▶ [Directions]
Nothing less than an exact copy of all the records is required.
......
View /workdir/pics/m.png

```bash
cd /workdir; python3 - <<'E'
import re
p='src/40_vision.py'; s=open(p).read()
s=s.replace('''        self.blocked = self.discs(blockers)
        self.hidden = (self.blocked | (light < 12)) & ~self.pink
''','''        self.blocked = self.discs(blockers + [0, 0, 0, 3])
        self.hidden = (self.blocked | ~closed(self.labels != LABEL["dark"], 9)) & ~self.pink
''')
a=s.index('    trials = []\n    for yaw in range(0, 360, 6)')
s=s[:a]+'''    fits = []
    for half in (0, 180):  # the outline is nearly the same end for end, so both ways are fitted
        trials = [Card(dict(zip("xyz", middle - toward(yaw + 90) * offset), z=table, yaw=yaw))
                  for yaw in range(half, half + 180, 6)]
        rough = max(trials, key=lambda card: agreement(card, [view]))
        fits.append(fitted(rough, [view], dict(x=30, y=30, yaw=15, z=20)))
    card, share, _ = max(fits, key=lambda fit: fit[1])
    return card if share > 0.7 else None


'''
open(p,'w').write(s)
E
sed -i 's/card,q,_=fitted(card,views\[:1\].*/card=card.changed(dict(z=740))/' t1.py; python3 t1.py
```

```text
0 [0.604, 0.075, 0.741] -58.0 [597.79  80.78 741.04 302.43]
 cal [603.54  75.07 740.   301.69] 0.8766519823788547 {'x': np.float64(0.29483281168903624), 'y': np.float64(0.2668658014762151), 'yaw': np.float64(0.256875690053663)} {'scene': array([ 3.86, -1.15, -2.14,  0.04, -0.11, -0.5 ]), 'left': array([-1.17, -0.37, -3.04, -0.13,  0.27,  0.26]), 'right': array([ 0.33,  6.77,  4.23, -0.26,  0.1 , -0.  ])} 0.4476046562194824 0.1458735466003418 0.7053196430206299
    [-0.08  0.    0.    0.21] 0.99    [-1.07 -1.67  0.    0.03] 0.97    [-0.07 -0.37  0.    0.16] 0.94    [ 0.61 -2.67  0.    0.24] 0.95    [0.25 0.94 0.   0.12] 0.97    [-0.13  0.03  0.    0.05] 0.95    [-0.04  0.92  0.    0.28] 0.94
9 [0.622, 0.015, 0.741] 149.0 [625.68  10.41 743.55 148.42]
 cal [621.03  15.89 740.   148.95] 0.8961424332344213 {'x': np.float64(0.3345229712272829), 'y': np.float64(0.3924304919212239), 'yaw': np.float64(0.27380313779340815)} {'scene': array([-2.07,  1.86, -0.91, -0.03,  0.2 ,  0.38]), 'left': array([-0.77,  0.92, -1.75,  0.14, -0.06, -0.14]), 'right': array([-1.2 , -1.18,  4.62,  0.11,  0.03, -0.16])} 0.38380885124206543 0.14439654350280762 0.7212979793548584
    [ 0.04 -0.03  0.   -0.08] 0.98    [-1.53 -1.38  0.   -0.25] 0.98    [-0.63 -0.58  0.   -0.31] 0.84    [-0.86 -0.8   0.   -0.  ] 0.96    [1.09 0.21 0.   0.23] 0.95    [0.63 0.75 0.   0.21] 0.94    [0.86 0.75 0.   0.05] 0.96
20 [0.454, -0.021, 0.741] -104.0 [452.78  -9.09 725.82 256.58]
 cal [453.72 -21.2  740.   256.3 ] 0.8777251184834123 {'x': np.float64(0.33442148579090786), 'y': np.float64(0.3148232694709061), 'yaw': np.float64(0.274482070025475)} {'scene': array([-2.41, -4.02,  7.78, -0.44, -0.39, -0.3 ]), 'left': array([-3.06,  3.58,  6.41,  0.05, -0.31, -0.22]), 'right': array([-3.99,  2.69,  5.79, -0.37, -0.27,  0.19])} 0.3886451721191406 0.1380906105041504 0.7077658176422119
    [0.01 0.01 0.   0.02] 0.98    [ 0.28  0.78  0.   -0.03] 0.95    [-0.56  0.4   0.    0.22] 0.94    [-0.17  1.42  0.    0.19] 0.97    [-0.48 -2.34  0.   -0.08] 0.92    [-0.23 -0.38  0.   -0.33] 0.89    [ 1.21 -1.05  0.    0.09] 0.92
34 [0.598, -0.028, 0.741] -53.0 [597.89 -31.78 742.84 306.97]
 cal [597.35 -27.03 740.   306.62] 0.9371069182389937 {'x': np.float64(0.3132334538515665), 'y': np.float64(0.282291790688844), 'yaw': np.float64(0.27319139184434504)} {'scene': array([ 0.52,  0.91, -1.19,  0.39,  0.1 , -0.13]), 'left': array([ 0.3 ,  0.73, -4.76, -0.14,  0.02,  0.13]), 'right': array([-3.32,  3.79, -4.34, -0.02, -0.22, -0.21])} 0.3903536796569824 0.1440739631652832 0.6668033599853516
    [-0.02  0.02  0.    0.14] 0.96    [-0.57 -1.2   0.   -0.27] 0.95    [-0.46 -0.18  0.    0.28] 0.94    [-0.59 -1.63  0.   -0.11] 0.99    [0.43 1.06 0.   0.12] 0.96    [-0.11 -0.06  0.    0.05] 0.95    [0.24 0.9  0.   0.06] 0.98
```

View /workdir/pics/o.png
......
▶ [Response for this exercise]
View /workdir/pics/m.png

```bash
cd /workdir; python3 - <<'E'
import re
p='src/40_vision.py'; s=open(p).read()
s=s.replace('''        self.blocked = self.discs(blockers)
        self.hidden = (self.blocked | (light < 12)) & ~self.pink
''','''        self.blocked = self.discs(blockers + [0, 0, 0, 3])
        self.hidden = (self.blocked | ~closed(self.labels != LABEL["dark"], 9)) & ~self.pink
''')
a=s.index('    trials = []\n    for yaw in range(0, 360, 6)')
s=s[:a]+'''    fits = []
    for half in (0, 180):  # the outline is nearly the same end for end, so both ways are fitted
        trials = [Card(dict(zip("xyz", middle - toward(yaw + 90) * offset), z=table, yaw=yaw))
                  for yaw in range(half, half + 180, 6)]
        rough = max(trials, key=lambda card: agreement(card, [view]))
        fits.append(fitted(rough, [view], dict(x=30, y=30, yaw=15, z=20)))
    card, share, _ = max(fits, key=lambda fit: fit[1])
    return card if share > 0.7 else None


'''
open(p,'w').write(s)
E
sed -i 's/card,q,_=fitted(card,views\[:1\].*/card=card.changed(dict(z=740))/' t1.py; python3 t1.py
```

```text
0 [0.604, 0.075, 0.741] -58.0 [597.79  80.78 741.04 302.43]
 cal [603.54  75.07 740.   301.69] 0.8766519823788547 {'x': np.float64(0.29483281168903624), 'y': np.float64(0.2668658014762151), 'yaw': np.float64(0.256875690053663)} {'scene': array([ 3.86, -1.15, -2.14,  0.04, -0.11, -0.5 ]), 'left': array([-1.17, -0.37, -3.04, -0.13,  0.27,  0.26]), 'right': array([ 0.33,  6.77,  4.23, -0.26,  0.1 , -0.  ])} 0.4476046562194824 0.1458735466003418 0.7053196430206299
    [-0.08  0.    0.    0.21] 0.99    [-1.07 -1.67  0.    0.03] 0.97    [-0.07 -0.37  0.    0.16] 0.94    [ 0.61 -2.67  0.    0.24] 0.95    [0.25 0.94 0.   0.12] 0.97    [-0.13  0.03  0.    0.05] 0.95    [-0.04  0.92  0.    0.28] 0.94
9 [0.622, 0.015, 0.741] 149.0 [625.68  10.41 743.55 148.42]
 cal [621.03  15.89 740.   148.95] 0.8961424332344213 {'x': np.float64(0.3345229712272829), 'y': np.float64(0.3924304919212239), 'yaw': np.float64(0.27380313779340815)} {'scene': array([-2.07,  1.86, -0.91, -0.03,  0.2 ,  0.38]), 'left': array([-0.77,  0.92, -1.75,  0.14, -0.06, -0.14]), 'right': array([-1.2 , -1.18,  4.62,  0.11,  0.03, -0.16])} 0.38380885124206543 0.14439654350280762 0.7212979793548584
    [ 0.04 -0.03  0.   -0.08] 0.98    [-1.53 -1.38  0.   -0.25] 0.98    [-0.63 -0.58  0.   -0.31] 0.84    [-0.86 -0.8   0.   -0.  ] 0.96    [1.09 0.21 0.   0.23] 0.95    [0.63 0.75 0.   0.21] 0.94    [0.86 0.75 0.   0.05] 0.96
20 [0.454, -0.021, 0.741] -104.0 [452.78  -9.09 725.82 256.58]
 cal [453.72 -21.2  740.   256.3 ] 0.8777251184834123 {'x': np.float64(0.33442148579090786), 'y': np.float64(0.3148232694709061), 'yaw': np.float64(0.274482070025475)} {'scene': array([-2.41, -4.02,  7.78, -0.44, -0.39, -0.3 ]), 'left': array([-3.06,  3.58,  6.41,  0.05, -0.31, -0.22]), 'right': array([-3.99,  2.69,  5.79, -0.37, -0.27,  0.19])} 0.3886451721191406 0.1380906105041504 0.7077658176422119
    [0.01 0.01 0.   0.02] 0.98    [ 0.28  0.78  0.   -0.03] 0.95    [-0.56  0.4   0.    0.22] 0.94    [-0.17  1.42  0.    0.19] 0.97    [-0.48 -2.34  0.   -0.08] 0.92    [-0.23 -0.38  0.   -0.33] 0.89    [ 1.21 -1.05  0.    0.09] 0.92
34 [0.598, -0.028, 0.741] -53.0 [597.89 -31.78 742.84 306.97]
 cal [597.35 -27.03 740.   306.62] 0.9371069182389937 {'x': np.float64(0.3132334538515665), 'y': np.float64(0.282291790688844), 'yaw': np.float64(0.27319139184434504)} {'scene': array([ 0.52,  0.91, -1.19,  0.39,  0.1 , -0.13]), 'left': array([ 0.3 ,  0.73, -4.76, -0.14,  0.02,  0.13]), 'right': array([-3.32,  3.79, -4.34, -0.02, -0.22, -0.21])} 0.3903536796569824 0.1440739631652832 0.6668033599853516
    [-0.02  0.02  0.    0.14] 0.96    [-0.57 -1.2   0.   -0.27] 0.95    [-0.46 -0.18  0.    0.28] 0.94    [-0.59 -1.63  0.   -0.11] 0.99    [0.43 1.06 0.   0.12] 0.96    [-0.11 -0.06  0.    0.05] 0.95    [0.24 0.9  0.   0.06] 0.98
```

View /workdir/pics/o.png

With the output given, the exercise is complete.